Quando, 46 anos atrás, "La Dolce Vita", de Fellini, atingia o Brasil com o impacto de um meteorito, lembro o artigo no qual Alceu de Amoroso Lima falava das contradições de um povo ao mesmo tempo profundamente cristão e carnalmente pagão. Observava o dr. Alceu que nenhum outro país tinha produzido tantos santos, inclusive o maior de todos, Francisco de Assis. Mas, prosseguia, na mesma época em que o exemplo do "Poverello" e de são Domingos atraía milhares de jovens às ordens mendicantes, no instante em que Catarina de Siena obrigava papas e reis a fazer a paz, outras italianas lamentavam dos balcões, ao ver passar tantos belos frades jovens, tamanho desperdício de beleza e juventude, que assim se subtraía dos prazeres do mundo, em troca de vida de castidade e pobreza...
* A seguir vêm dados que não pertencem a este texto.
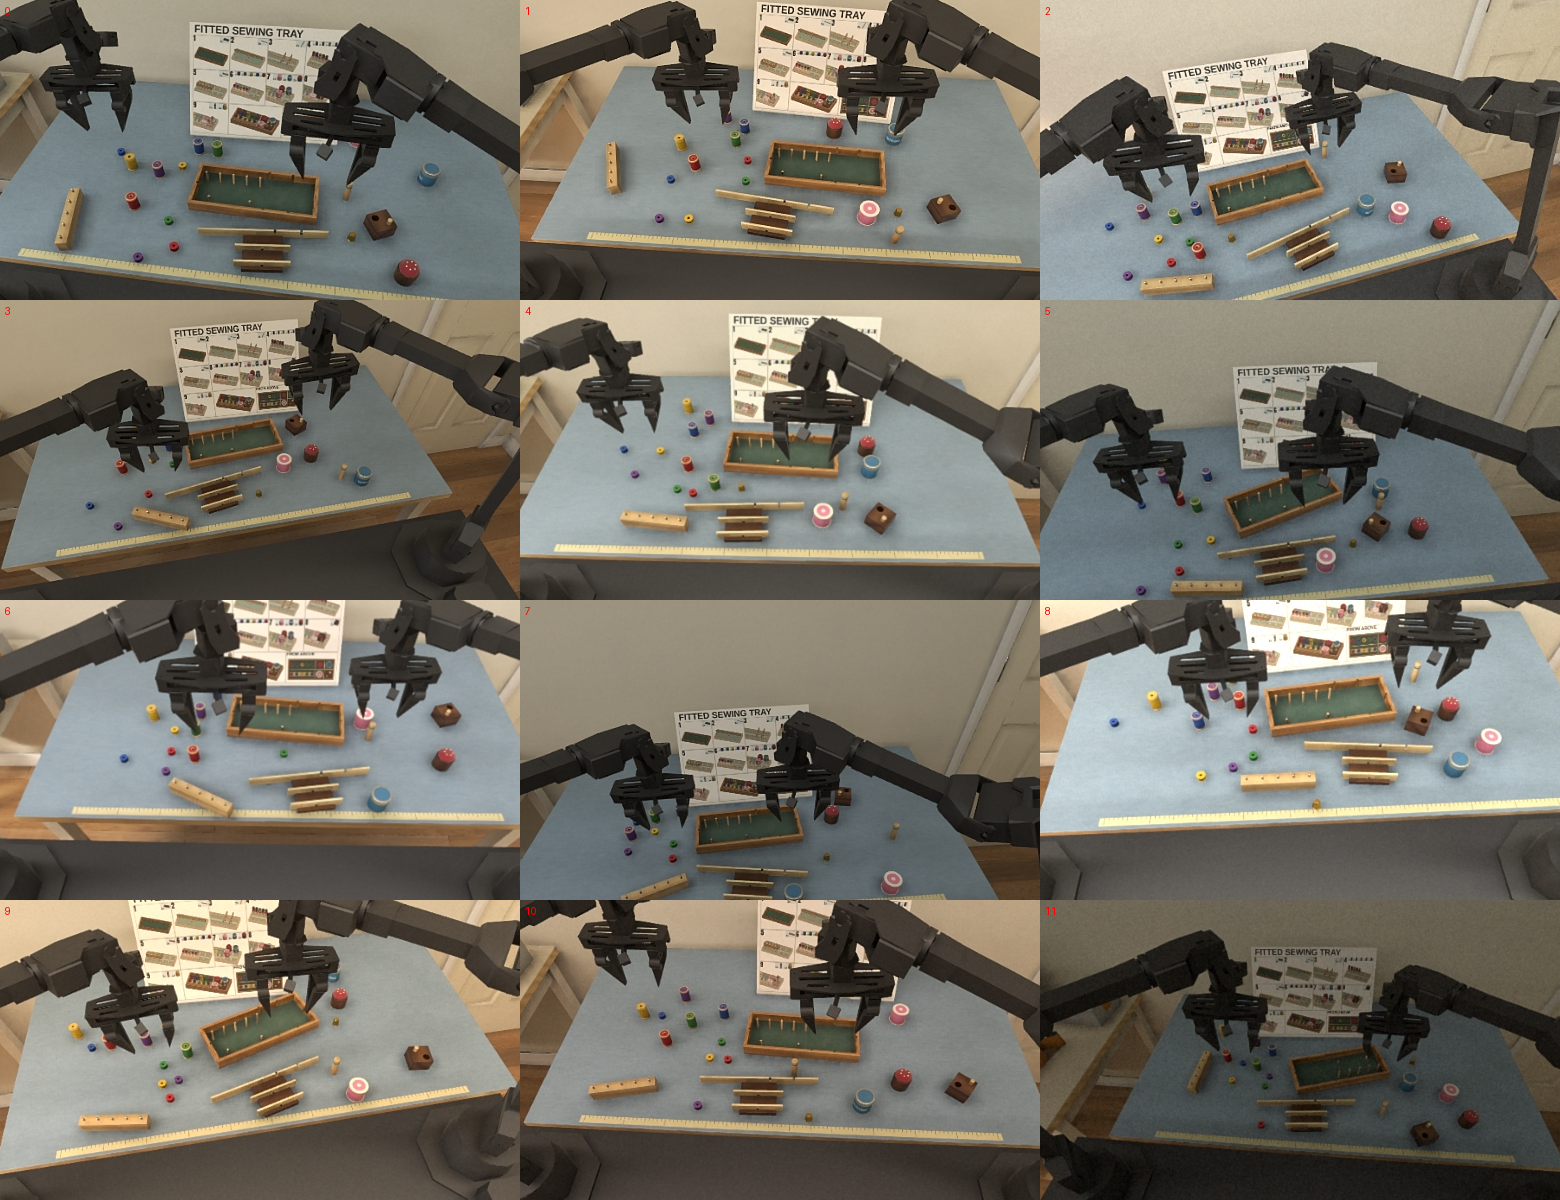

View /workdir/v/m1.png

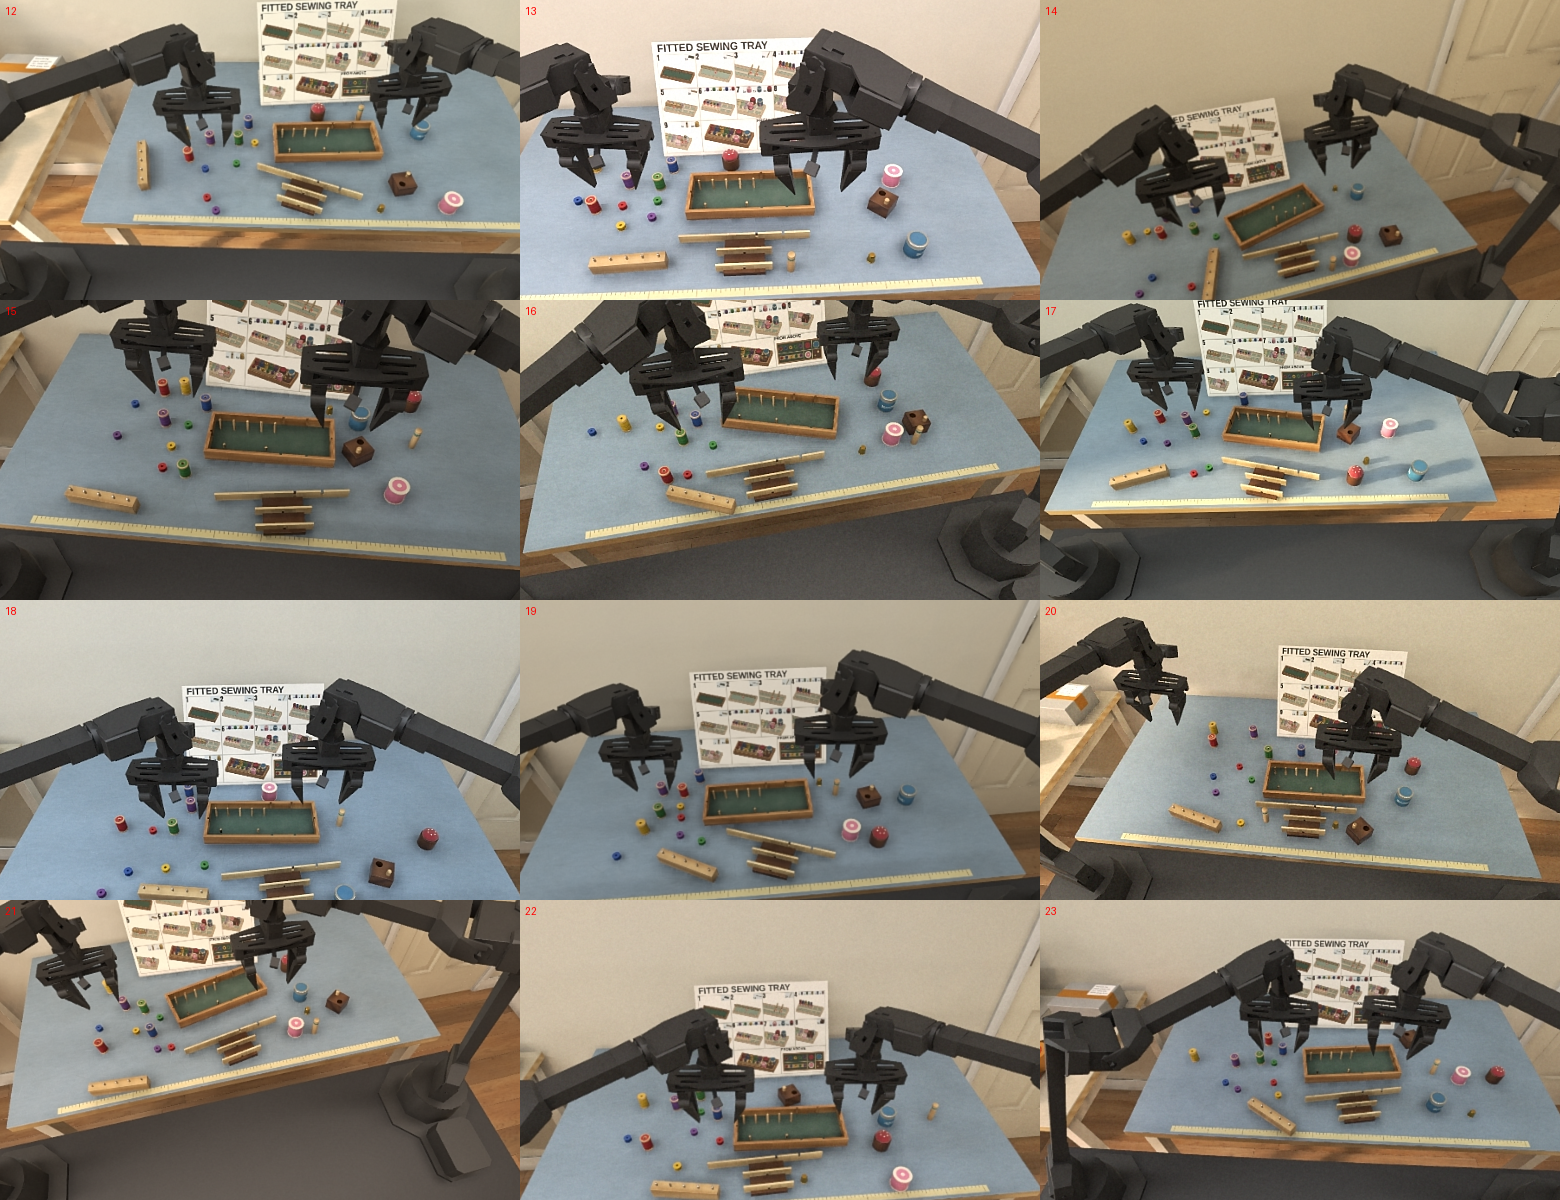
Escrevo entre duas peregrinações que sempre quis fazer e que a aposentadoria me tornou agora possível. A primeira, à Apúlia, origem de meus avós paternos; a segunda, a Sotto il Monte, Bergamo, na ponta oposta, onde nasceu João 23, para mim, a encarnação do Evangelho no século 20. Mesmo na Itália, poucos são os que chegam até o calcanhar da bota, o litoral do Adriático e do Jônico, fronteiro à Croácia, à Albânia, à Grécia. Dessa porta do Oriente, partiam as cruzadas, dos mesmos portos onde hoje desembarcam as multidões de clandestinos. Só uma vez, brevemente, há 18 anos, eu havia estado em Barletta, cidade de minha família. Pude afinal descer rumo ao sul profundo, a Lecce e a Otranto, o mar mais cristalino que jamais vi.
A Apúlia é a essência da luz mediterrânea, que ilumina as águas de azul translúcido e, principalmente, desenha os contornos da pedra onipresente, com alvura que cega. Branca é a cidade velha de Bari, casbá oriental de vielas, becos, casas que se superpõem como torrões de açúcar num enredado sem lógica aparente, cheio de caminhos sem saída.
Mais deslumbrante é Polignano a Mare, origem de tantos imigrantes que se radicaram na zona cerealista do Mercado Municipal, onde organizam a festa de são Vito; é a velha Neapolis grega, com suas altas casas tombando a pique sobre o mar de altura de 30 metros, confundindo-se com a cor das rochas calcárias, onde as ondas escavaram grutas de esmeralda. Mas a que vence todas em brancura absoluta e sem mescla é Ostuni, que até mesmo os degraus das escadarias numerosas caiou de branco imaculado.
É esse brilho ofuscante que nos acompanha sempre, no sul barroco, grego e bizantino, transição para a Sícilia ou em direção ao norte, perto de minhas raízes, onde os normandos e suábios transformaram o românico e o gótico, dando-lhes ares orientais. Inesquecível é a catedral de Trani, santuário-fortaleza de mármore puro que brota como espuma do anil do Mediterrâneo. Para o interior das terras, dominando bosques agrestes, ergue-se Castel del Monte, o misterioso castelo de caça ao falcão do imperador Frederico 2º, octagonal, de oito torres também octagonais, tudo se reportando ao 8, o "número perfeito", símbolo do infinito, a forma do Santo Graal. O poeta Raffaele Nigro descreveu o castelo como "um sol de pedra", cujas oito alas formam, em torno do pátio central, como que um imenso "poço que derrama luz".
Comecei o artigo insinuando que falaria dos italianos, não da Itália. Acabei falando de pedras, não de gente. Para que se saiba, porém, que é especial a gente que mora nessas pedras, transcrevo os versos de Torquato Tasso pintados nos degraus de uma escada de Polignano:
"Perduto è tutto il tempo (Perdido é todo o tempo)
ch" in amor non si spende" (que em amor não se consome).


Rubens Ricupero, 67, foi secretário-geral da Unctad (Conferência das Nações Unidas sobre Comércio e Desenvolvimento) e ministro da Fazenda (governo Itamar Franco).